Founded in 1856, Hempstead was a supply and manufacturing center during the Civil War and prospered afterwards from cotton production and textile manufacturing. By 1873, Hempstead was designated the Waller County seat, and later became a shipping center for produce. During the 1940s, the city was the largest shipper of watermelons in the nation. This diverse community was home to a significant population of African Americans, though it wasn’t until 1984 that Hempstead elected its first African American mayor, Leroy Singleton. The city’s European Jewish immigrant population grew after the Civil War and through the early 20th Century. The first ordained rabbi to lead a Texas congregation, Heinrich Schwartz, came to Hempstead from Prussia in 1873. The rabbi’s brother and son built a wood-frame, Gothic-style chapel in the son’s backyard, and the tiny synagogue served Hempstead’s Jewish community until 1939. Rabbi Schwarz was the great-grandfather of Robert S. Strauss, a politically active Dallas attorney who became the U.S. Ambassador to Moscow in the early 1990s.

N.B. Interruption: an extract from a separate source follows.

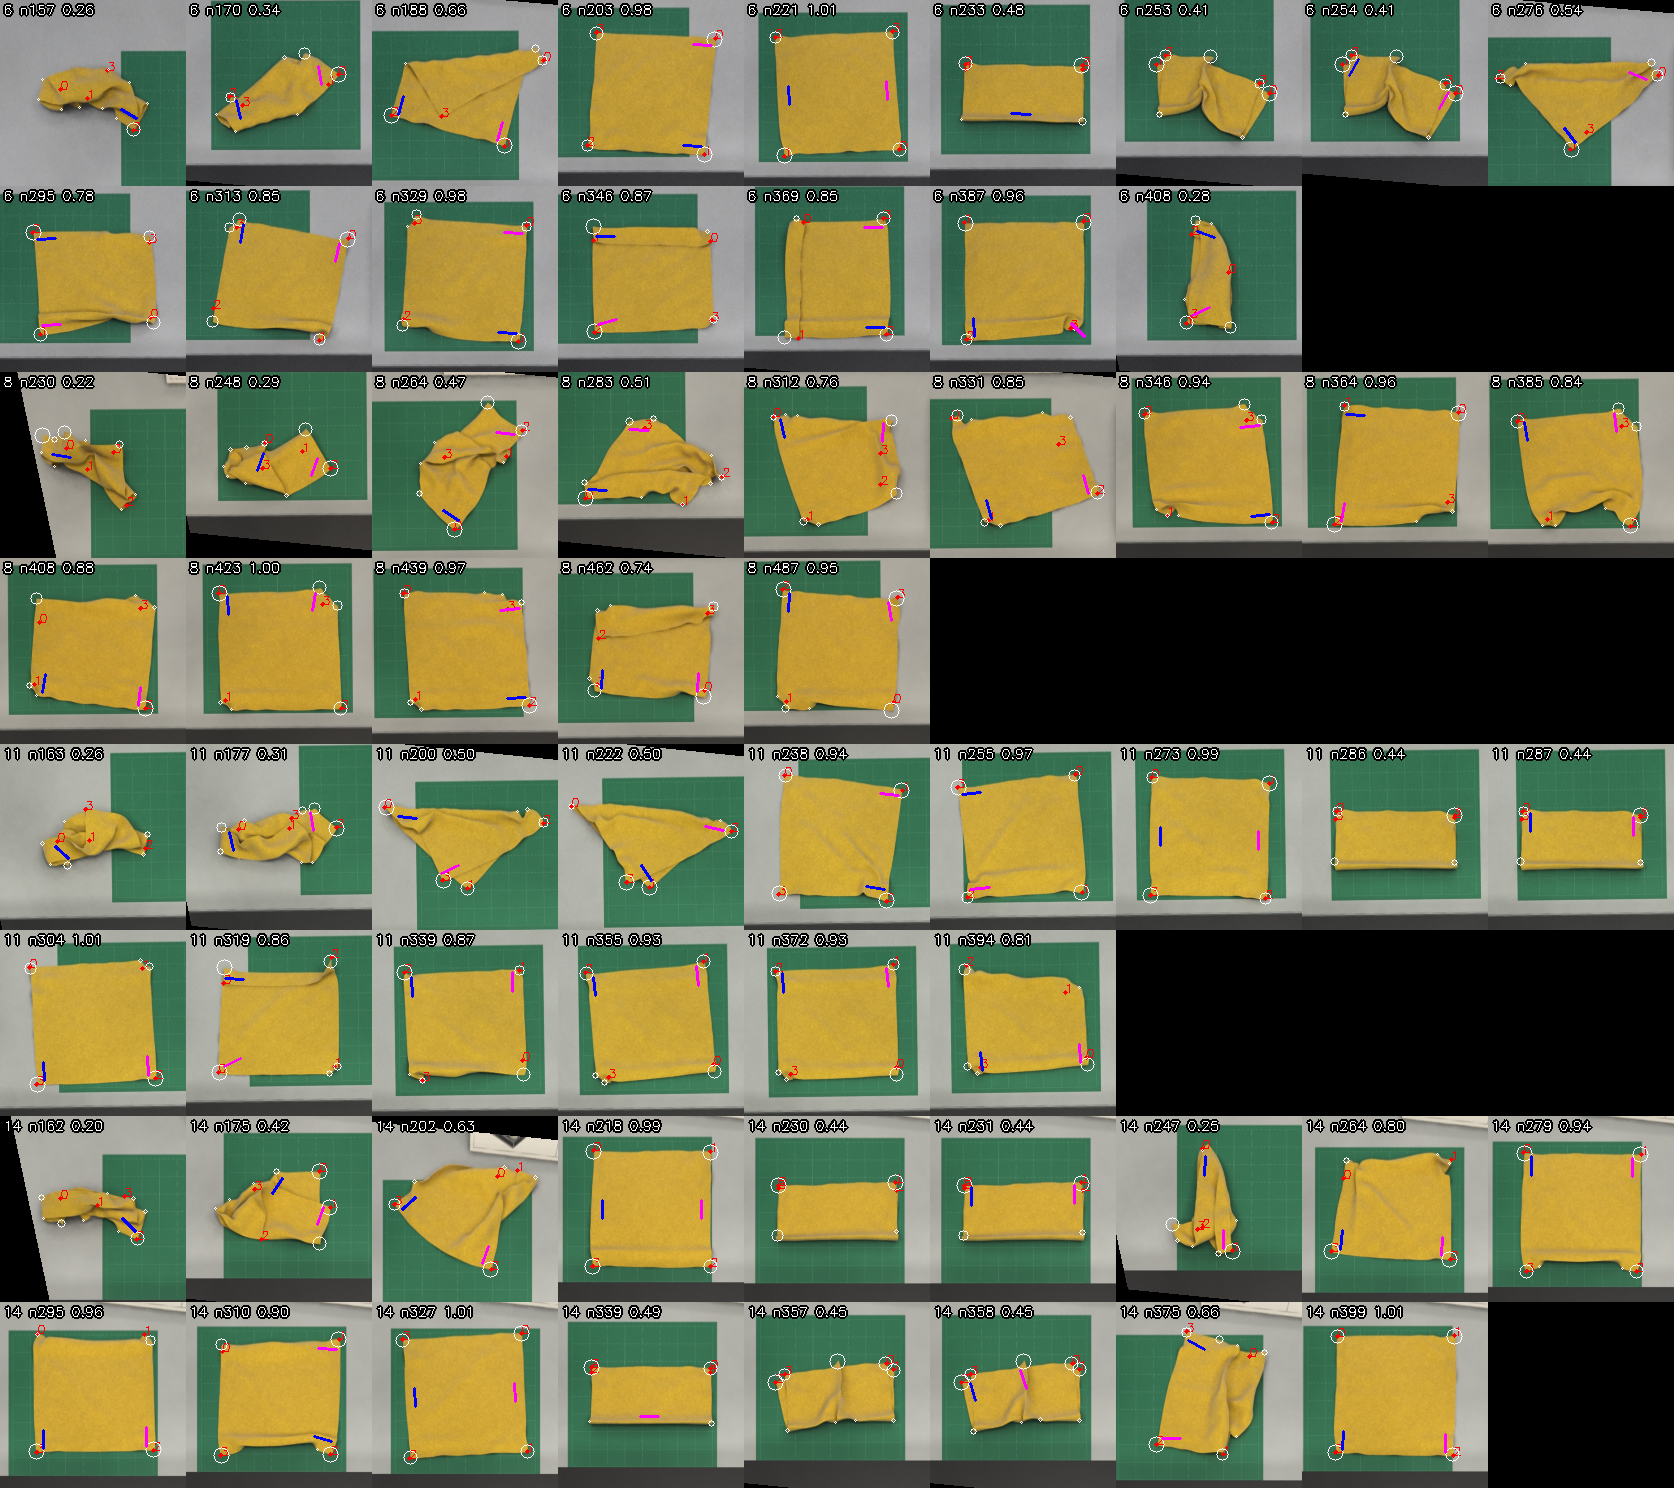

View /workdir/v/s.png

As the Waller County seat, Hempstead has seen three courthouses grace the town square, the most recent completed in 1955. The three-story structure, designed by architect Herbert Voelcker, is sleek and modern, built of brick and limestone with towering banks of windows. Residents honor the demolished Victorian era courthouse by placing the restored four-sided Seth Thomas clock and 1,000-pound bell in a free-standing brick tower on the courthouse lawn.